Javier González

Personal information
- Full name: Javier Andrés González Tupper
- Date of birth: 26 February 1988 (age 38)
- Place of birth: Caracas, Venezuela
- Height: 1.85 m (6 ft 1 in)
- Position: Defender

Senior career*
- Years: Team / Apps / (Gls)
- 2006–2009: St. Francis Brooklyn Terriers / 68 / (6)
- 2010–2013: Deportivo Petare / 57 / (2)
- 2013–2014: Atlético Venezuela / 33 / (1)
- 2014–2015: Ñublense / 1 / (0)
- Total:  / 159 / (9)

International career
- 2006: Venezuela U20
- 2009: Venezuela

= Javier González (footballer, born 1988) =

Venezuelan footballer

Javier Andrés González Tupper (born 26 February 1988) is a Venezuelan former footballer who played as a defender.

==Career==
González began his collegiate career playing for the NCAA Division I St. Francis Brooklyn Terriers. He played all four years, from 2006 to 2009, as a defender and appeared in 68 matches for St. Francis, tallying six goals, four assists and 16 career points. While a member of the Terriers, González was selected to play for Venezuela's U-20 National Team at the South American Youth Championships in 2006. Gonzalez was also selected to travel with the Venezuela national team as they took on Mexico in an "international friendly" in Atlanta, Georgia on 25 June 2009. At the conclusion of the 2009 regular season with the Terriers, he was selected to the Northeast Conference All-Second Team as well as the NSCAA/Adidas All-North Atlantic Region Second Team. With Gonzalez anchoring the defense, the team qualified for the NEC Tournament, their first playoff appearance in nine years.

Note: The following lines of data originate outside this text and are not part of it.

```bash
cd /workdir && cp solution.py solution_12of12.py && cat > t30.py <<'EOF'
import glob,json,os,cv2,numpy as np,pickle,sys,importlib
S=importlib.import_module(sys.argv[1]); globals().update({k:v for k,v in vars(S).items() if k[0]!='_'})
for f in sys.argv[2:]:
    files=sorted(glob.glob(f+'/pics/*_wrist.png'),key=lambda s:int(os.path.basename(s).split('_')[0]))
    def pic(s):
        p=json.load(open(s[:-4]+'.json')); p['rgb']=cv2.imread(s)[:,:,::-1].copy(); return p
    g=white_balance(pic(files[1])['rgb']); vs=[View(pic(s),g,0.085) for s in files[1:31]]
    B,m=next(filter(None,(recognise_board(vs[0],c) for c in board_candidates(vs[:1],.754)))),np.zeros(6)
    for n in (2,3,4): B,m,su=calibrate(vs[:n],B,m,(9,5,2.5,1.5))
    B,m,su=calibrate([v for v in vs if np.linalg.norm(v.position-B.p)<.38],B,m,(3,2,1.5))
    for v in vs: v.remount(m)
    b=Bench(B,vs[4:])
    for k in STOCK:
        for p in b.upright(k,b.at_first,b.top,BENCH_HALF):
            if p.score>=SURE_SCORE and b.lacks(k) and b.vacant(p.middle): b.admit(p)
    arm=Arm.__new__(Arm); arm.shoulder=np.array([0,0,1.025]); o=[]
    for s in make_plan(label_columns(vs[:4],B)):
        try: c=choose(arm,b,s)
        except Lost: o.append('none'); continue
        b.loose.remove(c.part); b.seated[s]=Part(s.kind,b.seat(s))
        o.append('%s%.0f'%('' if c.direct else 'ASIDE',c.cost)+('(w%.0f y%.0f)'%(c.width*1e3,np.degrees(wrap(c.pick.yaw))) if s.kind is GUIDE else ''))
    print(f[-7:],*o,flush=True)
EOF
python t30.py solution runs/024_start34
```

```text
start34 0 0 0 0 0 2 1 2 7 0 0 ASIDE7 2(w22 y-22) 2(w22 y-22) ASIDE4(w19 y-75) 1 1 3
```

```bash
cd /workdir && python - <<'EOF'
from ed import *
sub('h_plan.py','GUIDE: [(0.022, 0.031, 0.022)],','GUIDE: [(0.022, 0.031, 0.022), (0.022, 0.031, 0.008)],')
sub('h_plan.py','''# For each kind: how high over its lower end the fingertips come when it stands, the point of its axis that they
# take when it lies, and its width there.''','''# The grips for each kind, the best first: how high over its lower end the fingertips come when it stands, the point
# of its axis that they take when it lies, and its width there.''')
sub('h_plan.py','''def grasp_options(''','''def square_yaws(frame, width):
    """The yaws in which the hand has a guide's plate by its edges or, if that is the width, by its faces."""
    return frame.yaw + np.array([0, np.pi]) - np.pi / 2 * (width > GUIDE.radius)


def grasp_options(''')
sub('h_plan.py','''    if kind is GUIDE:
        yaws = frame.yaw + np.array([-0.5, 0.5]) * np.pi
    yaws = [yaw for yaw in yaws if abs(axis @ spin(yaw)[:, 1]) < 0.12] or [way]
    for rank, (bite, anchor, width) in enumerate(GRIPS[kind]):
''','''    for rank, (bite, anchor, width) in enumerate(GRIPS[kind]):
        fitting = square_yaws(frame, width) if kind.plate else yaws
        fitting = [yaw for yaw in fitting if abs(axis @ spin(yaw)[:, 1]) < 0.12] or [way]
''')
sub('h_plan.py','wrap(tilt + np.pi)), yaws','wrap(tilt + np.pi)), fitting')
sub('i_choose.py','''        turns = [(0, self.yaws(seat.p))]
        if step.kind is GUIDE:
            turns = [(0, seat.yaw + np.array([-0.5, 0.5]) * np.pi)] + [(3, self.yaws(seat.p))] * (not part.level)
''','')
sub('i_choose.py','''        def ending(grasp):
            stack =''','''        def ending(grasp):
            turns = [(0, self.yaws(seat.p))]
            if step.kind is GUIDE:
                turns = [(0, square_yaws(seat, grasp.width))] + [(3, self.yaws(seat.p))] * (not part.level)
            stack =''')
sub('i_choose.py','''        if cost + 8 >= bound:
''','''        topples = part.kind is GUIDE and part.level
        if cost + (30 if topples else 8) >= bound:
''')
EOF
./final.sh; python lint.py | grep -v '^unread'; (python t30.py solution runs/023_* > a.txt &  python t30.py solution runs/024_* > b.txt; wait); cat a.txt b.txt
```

González then debuted professionally with Deportivo Petare and played three years with the club from 2010 to 2013. With Petare he logged 4,833 minutes while appearing in 57 matches. He scored his first professional goal on 6 November 2011, in the 76th minute against Yaracuyanos to lead Deportivo Petare to a 1–0 victory. The next season, he notched his second career goal in the 8th minute of a 3–1 victory against Real Esppor back on 19 August.

In 2013, González started in all thirty-three matches for Atlético Venezuela, logging a grand-total of 2,941 minutes while scoring the game-tying goal against Trujillanos back on 1 December 2013 at the Estadio Nacional Brigido Iriarte in Caracas.

In 2014, González reached a deal with Ñublense.

In 2016, González retired from football and was selected to participate in the 17th edition of the FIFA Master. After graduating, he worked in Switzerland for Sportradar, and later moved to Asunción to work for FIFA's Development Office.

==Personal life==
González was born of a Venezuelan father, Luis Miguel González, and a mother of Chilean descent, María Tupper, who is the cousin of popular former Chilean footballer Raimundo Tupper. Since his maternal grandfather is Chilean, he holds the Chilean nationality by descent.